Replacing commands with a variable?
#!/bin/bash
```
download()
{
local url=
echo -n " "
wget -nc --progress=dot $url 2>&1 | grep --line-buffered "%" | \
sed -u -e "s,\.,,g" | awk '{printf("\b\b\b\b%4s", )}'
echo -ne "\b\b\b\b"
echo " DONE"
}
```
file="adaway.org.txt"
echo -n "Downloading $file:"
download "https://raw.githubusercontent.com/EnergizedProtection/block/master/assets/active/filter/$file"
这仍然很粗糙,但可以工作。

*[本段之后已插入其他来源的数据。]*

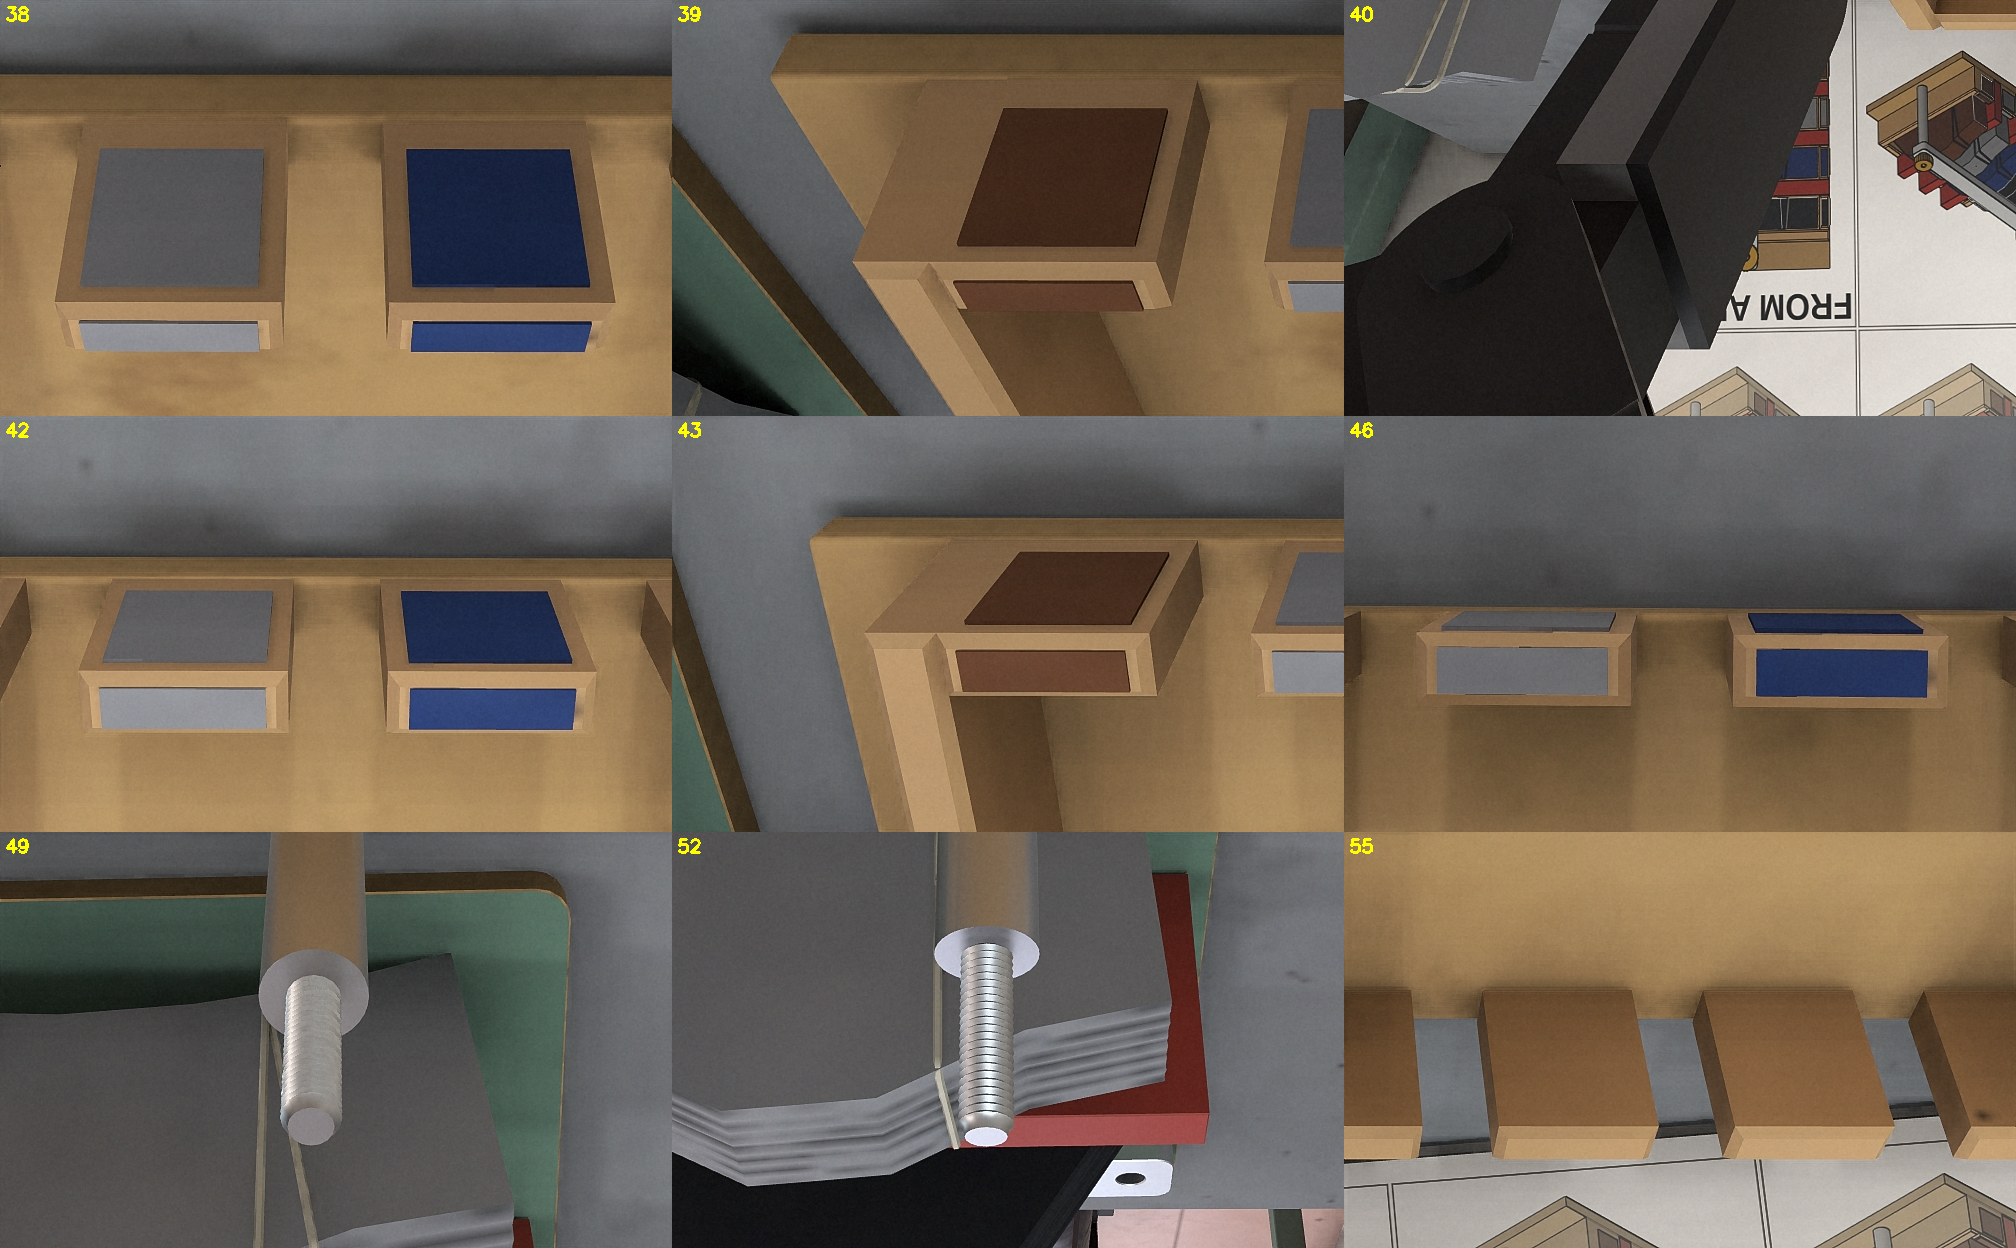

我只是想做一些变量来缩短底部,然后让我的 bash 从 cat 文件中读取。
您的问题不清楚,但听起来您可能正在尝试这样做:
$ cat a.txt
http://google.com/foo
http://yahoo.com/stuff/bar
$ cat tst.sh
#!/bin/env bash
input=""
while IFS= read -r line; do
path="${line%/*}"
file="${line##*/}"
printf '\nline="%s"\n' "$line"
printf 'path="%s"\n' "$path"
printf 'file="%s"\n' "$file"
echo download "${path}/${file}"
done < "$input"
$ ./tst.sh a.txt
line="http://google.com/foo"
path="http://google.com"
file="foo"
download http://google.com/foo
line="http://yahoo.com/stuff/bar"
path="http://yahoo.com/stuff"
file="bar"
download http://yahoo.com/stuff/bar
如果不是,请编辑您的问题以澄清。
#!/bin/bash
```
download()
{
local url=
echo -n " "
wget -nc --progress=dot $url 2>&1 | grep --line-buffered "%" | \
sed -u -e "s,\.,,g" | awk '{printf("\b\b\b\b%4s", )}'
echo -ne "\b\b\b\b"
echo " DONE"
}
```
file="adaway.org.txt"
echo -n "Downloading $file:"
download "https://raw.githubusercontent.com/EnergizedProtection/block/master/assets/active/filter/$file"
这仍然很粗糙,但可以工作。我只是想做一些变量来缩短底部,然后让我的 bash 从 cat 文件中读取。
您的问题不清楚,但听起来您可能正在尝试这样做:
$ cat a.txt
http://google.com/foo
http://yahoo.com/stuff/bar
$ cat tst.sh
#!/bin/env bash
input=""
while IFS= read -r line; do
path="${line%/*}"
file="${line##*/}"
printf '\nline="%s"\n' "$line"
printf 'path="%s"\n' "$path"
printf 'file="%s"\n' "$file"
echo download "${path}/${file}"
done < "$input"
$ ./tst.sh a.txt
line="http://google.com/foo"
path="http://google.com"
file="foo"
download http://google.com/foo
line="http://yahoo.com/stuff/bar"
path="http://yahoo.com/stuff"
file="bar"
download http://yahoo.com/stuff/bar
如果不是,请编辑您的问题以澄清。